Benjy: Five years later, I decided to share my love a little better. With some foresight involved, I began to plan my proposal. More accurately, I began crafting her memory of our engagement. To say that I was fastidious would be true – though misleading. I was fastidious for me. On May 27 (the day before our 3-year anniversary), I borrowed a roofing ladder and began climbing trees, deep in a shallow forest. In total, forty-five fairy-lanterns were hung. With the added tulle canopy, (something my mom found of craigslist) I began my preemptive foray into Marie’s hippocampus.
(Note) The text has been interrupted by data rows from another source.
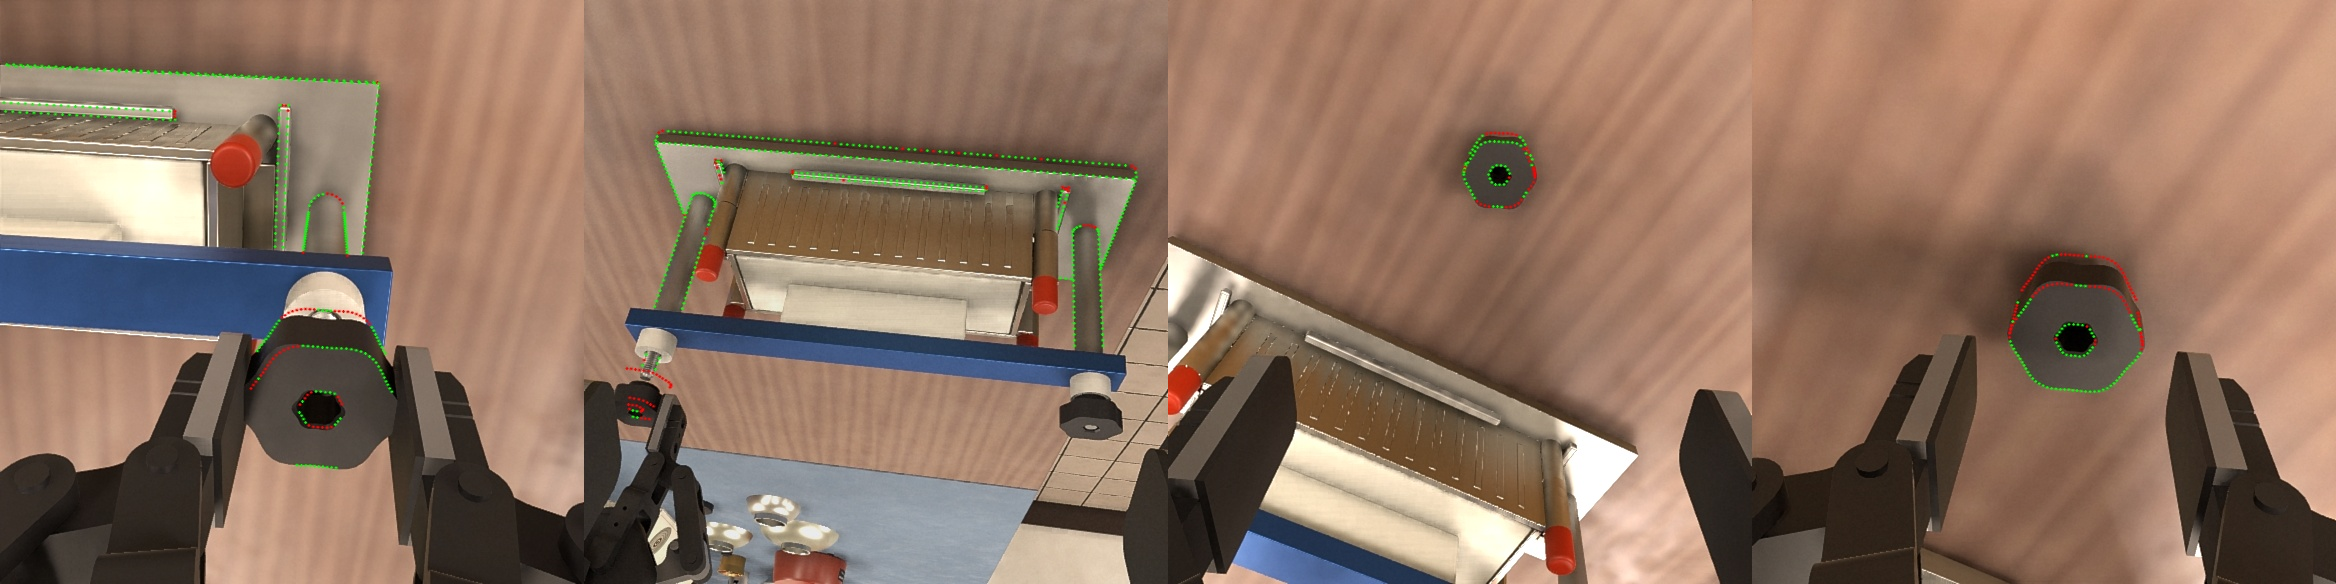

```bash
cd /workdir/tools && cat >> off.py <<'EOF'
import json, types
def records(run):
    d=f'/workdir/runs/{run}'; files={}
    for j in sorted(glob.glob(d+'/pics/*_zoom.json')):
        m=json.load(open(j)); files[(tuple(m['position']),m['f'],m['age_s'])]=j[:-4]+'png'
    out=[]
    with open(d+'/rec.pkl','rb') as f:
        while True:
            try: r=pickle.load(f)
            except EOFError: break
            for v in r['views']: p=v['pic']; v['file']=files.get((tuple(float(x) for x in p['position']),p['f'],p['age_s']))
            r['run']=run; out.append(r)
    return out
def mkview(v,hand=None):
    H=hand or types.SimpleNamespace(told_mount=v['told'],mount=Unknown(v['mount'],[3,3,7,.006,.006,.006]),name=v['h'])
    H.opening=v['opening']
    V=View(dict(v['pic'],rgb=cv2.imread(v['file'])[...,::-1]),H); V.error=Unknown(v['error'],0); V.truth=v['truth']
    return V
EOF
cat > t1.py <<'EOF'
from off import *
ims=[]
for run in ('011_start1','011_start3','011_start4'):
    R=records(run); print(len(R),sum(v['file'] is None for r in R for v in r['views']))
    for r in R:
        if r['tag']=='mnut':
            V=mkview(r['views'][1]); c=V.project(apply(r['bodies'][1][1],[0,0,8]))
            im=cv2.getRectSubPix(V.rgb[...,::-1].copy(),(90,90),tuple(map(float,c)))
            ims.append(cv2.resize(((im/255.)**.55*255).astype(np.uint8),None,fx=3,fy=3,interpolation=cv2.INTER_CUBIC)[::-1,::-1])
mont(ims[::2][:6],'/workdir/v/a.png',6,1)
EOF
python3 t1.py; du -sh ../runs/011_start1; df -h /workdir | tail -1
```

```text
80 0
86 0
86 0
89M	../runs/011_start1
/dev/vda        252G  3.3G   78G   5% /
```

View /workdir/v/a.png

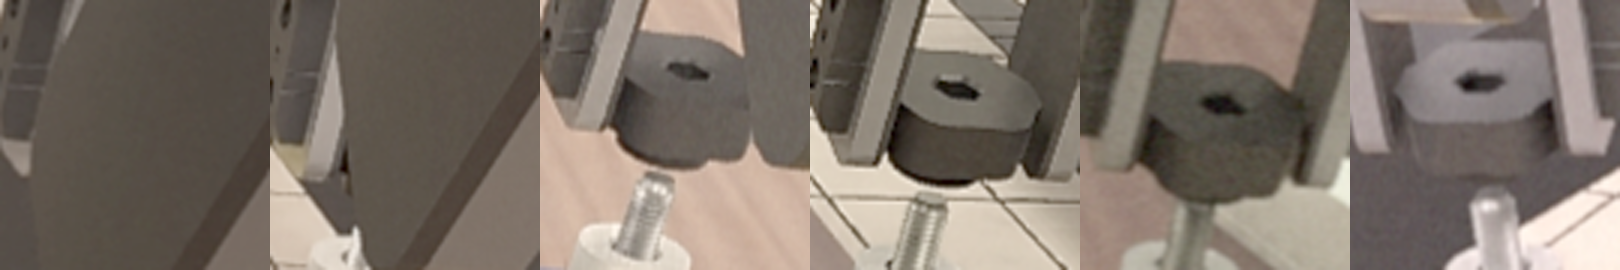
That’s right. I had a semester of Psych 101 at my back to aid me in my efforts. Occipital pathways confirmed, I asked a good friend and musician (Monte Pride) for an auditory contribution to Marie’s temporal lobe. Combined with the fresh night air, and the mossy forest floor, I knew the scene would be unavoidably parietally engaging. Near midnight, I finally took Marie to that enchanted spot (enchanted with science). As I took her hand and led her – candle to candle – over the soft cool ground, I could feel my heart throbbing in my finger-tips. Growing closer to the canopy – to the spot I knew I would ask – I touched the ring in my pocket – an instant of characteristic panic that I had forgotten the ring seizing me. Soft guitar music wafted through the faintly intelligible treetops. Somehow, under that canopy – enveloped in light – I managed to say something honest and heartfelt, but all I really remember is staring hazily through a blur of tears and waiting to hear the fateful words from the girl I had loved for years. She said yes.